Jésus savait trop bien que dans toutes les questions qui touchent les domaines de l’affection et de la pureté, nous sommes souvent de très mauvais juges de nous-mêmes. C’est pour cela que dans son sermon sur la montagne, il ne laisse rien à l’interprétation :
« Vous avez appris qu’il a été dit : Tu ne commettras pas d’adultère. Eh bien ! moi, je vous dis : Tout homme qui regarde une femme avec convoitise a déjà commis l’adultère avec elle dans son cœur. » (Mt 5,27-28).

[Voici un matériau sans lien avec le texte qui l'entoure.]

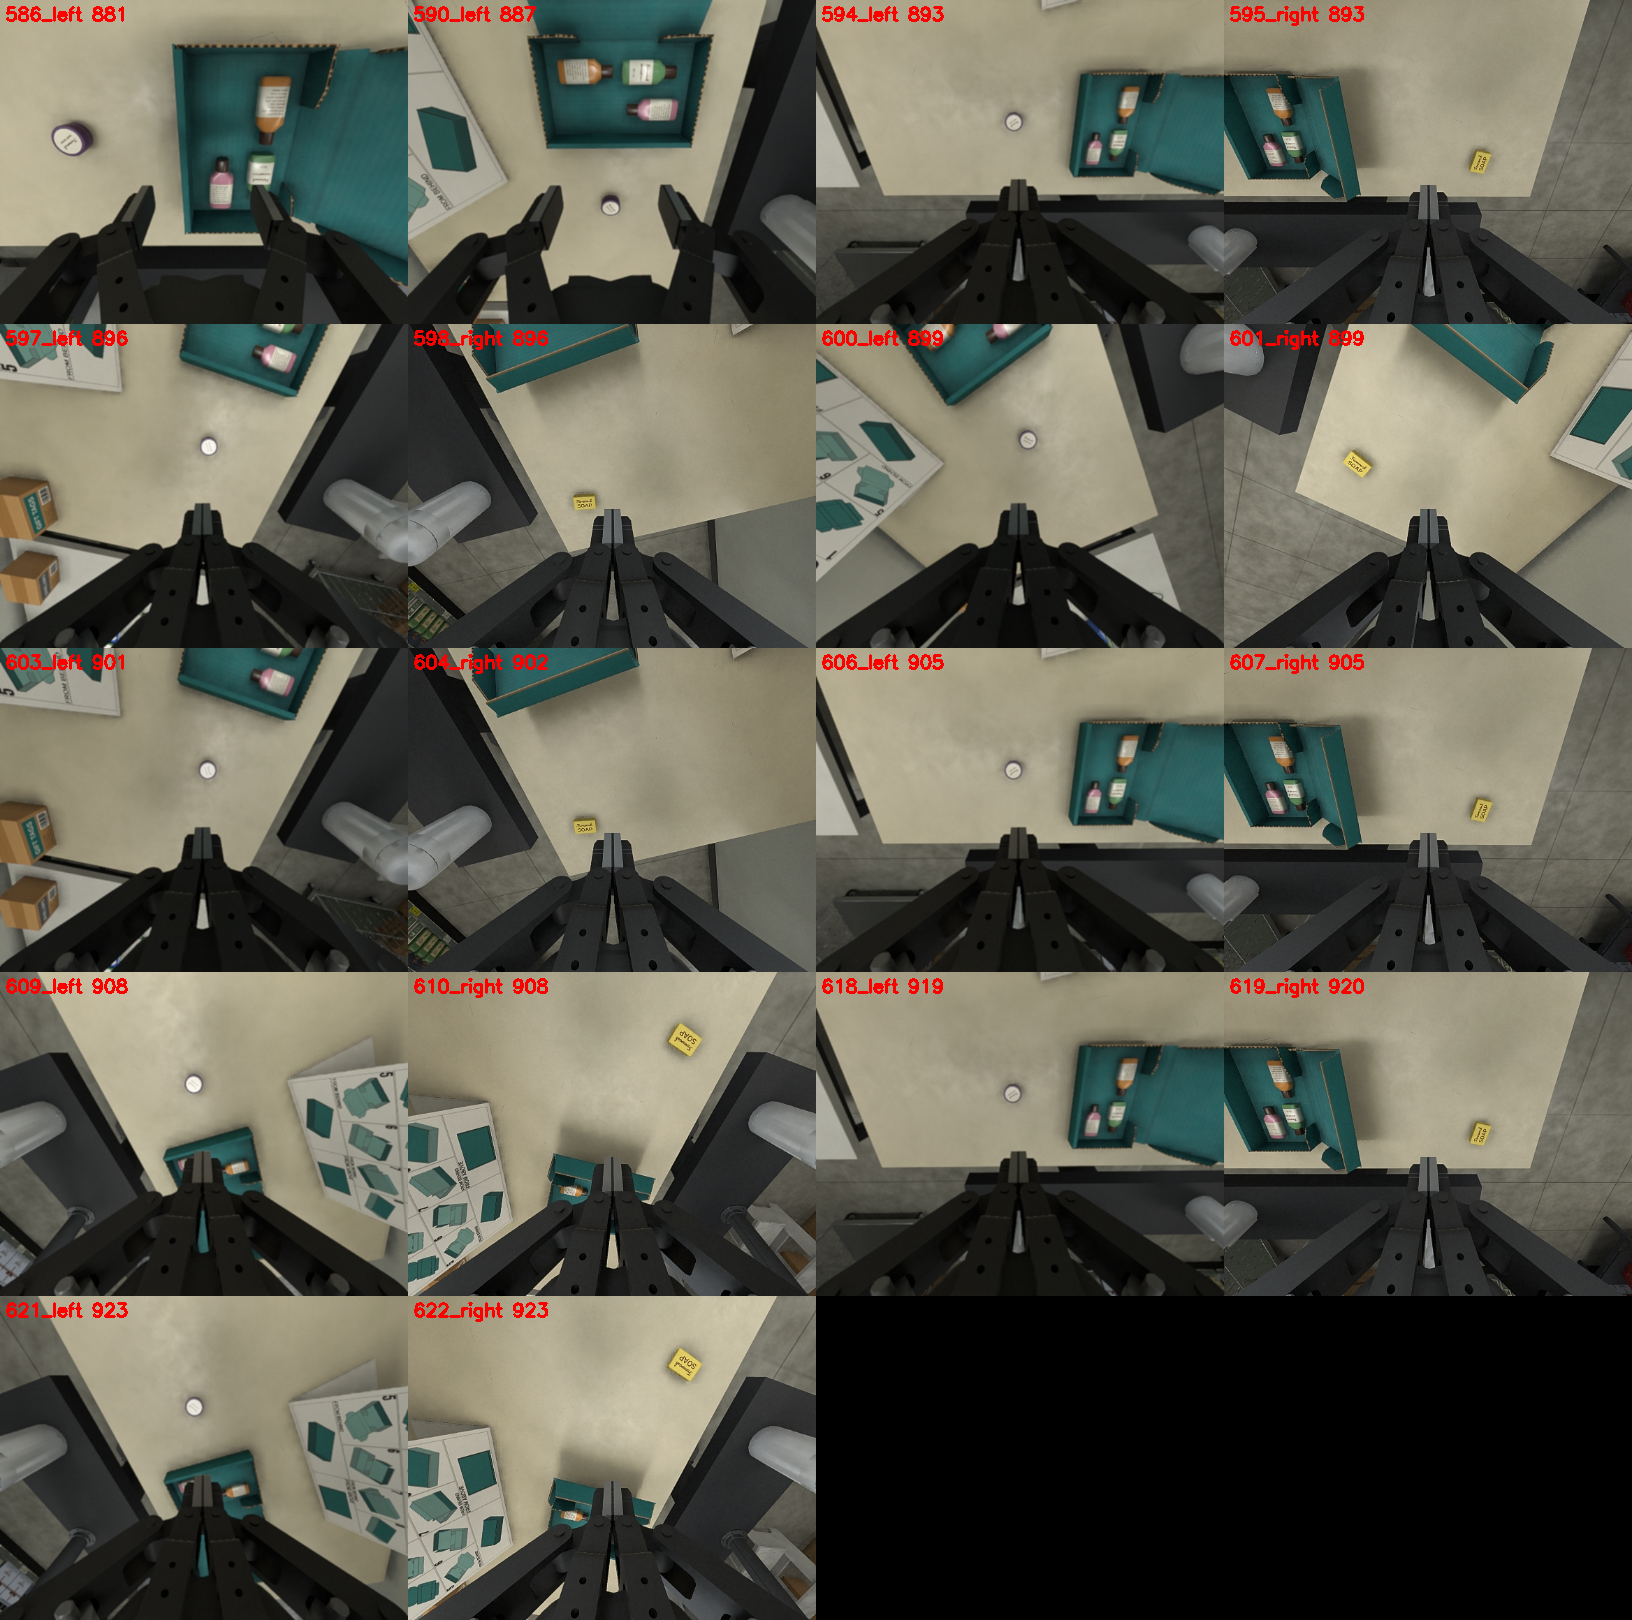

C’est dur, mais au moins c’est bien clair ! Et en plus, on sait au fond de nous-mêmes qu’il dit la vérité. C’est valable pour l’homme et pour la femme. Si Jésus utilise un langage si fort, voire même choquant, ce n’est certainement pas pour nous dire que nous sommes mauvais – car il sait que tout le monde rame parfois dans ce domaine – mais plutôt pour nous réveiller et pour nous protéger de nous-mêmes et de notre incroyable capacité de nous auto-justifier.
Pour cela, faisons mémoire de l’histoire du roi David. Tout le monde sait qu’il a vaincu Goliath. On sait aussi qu’il était un bel enfant, choisi par Dieu. Il devint roi d’Israël, un vrai ami de Dieu, au point que Dieu est resté avec lui pendant toute sa vie. Mais saviez-vous aussi qu’au sommet de son pouvoir, ce même roi David décida de faire tuer Ourias, l’un de ses propres soldats ? C’était pour couvrir de sang froid l’adultère qu’il avait commis avec Bethsabée, la femme de ce soldat. De quoi ternir la gloire de ce grand roi. Connaissez-vous l’enchaînement apparemment banal des faits qui l’ont poussé à ce crime ? C’était à l’époque où les rois étaient en guerre :
« Un soir, David se leva de sa couche pour se promener sur la terrasse du palais. De là, il aperçut une femme en train de se baigner. Cette femme était très belle » (2S 11, 2)
Ici, nous pourrions poser trois questions au roi David : Pourquoi n’es-tu pas en guerre comme les autres rois ? Pourquoi te lèves-tu le soir de ta couche ? Et que cherches-tu de ce côté de la terrasse où tu sais déjà qu’il y a une forte probabilité d’y voir secrètement une femme en train de se baigner ?
Le roi David sort de chez lui comme un prédateur, prêt à commettre un adultère rien qu’avec son regard, avec toutes les conséquences que cela pourra engendrer. Il cherche une femme à consommer. En vérité, il jette de l’huile sur le feu.
Le premier péché de David n’était pas l’assassinat d’Ourias. Ce n’était même pas l’adultère avec Bethsabée. Son vrai péché était de se mettre en condition de péché, de ne pas rejeter la tentation quand elle se présentait dans son cœur. Quand David se lève pour monter sur la terrasse, il est déjà prêt au péché. Son cœur est décidé de commettre un abus de pouvoir et à espionner une femme. Il sort de chez lui comme un prédateur, prêt à commettre un adultère rien qu’avec son regard, avec toutes les conséquences que cela pourra engendrer. Il cherche une femme à consommer, un objet pour apaiser sa concupiscence. En vérité, il jette de l’huile sur le feu.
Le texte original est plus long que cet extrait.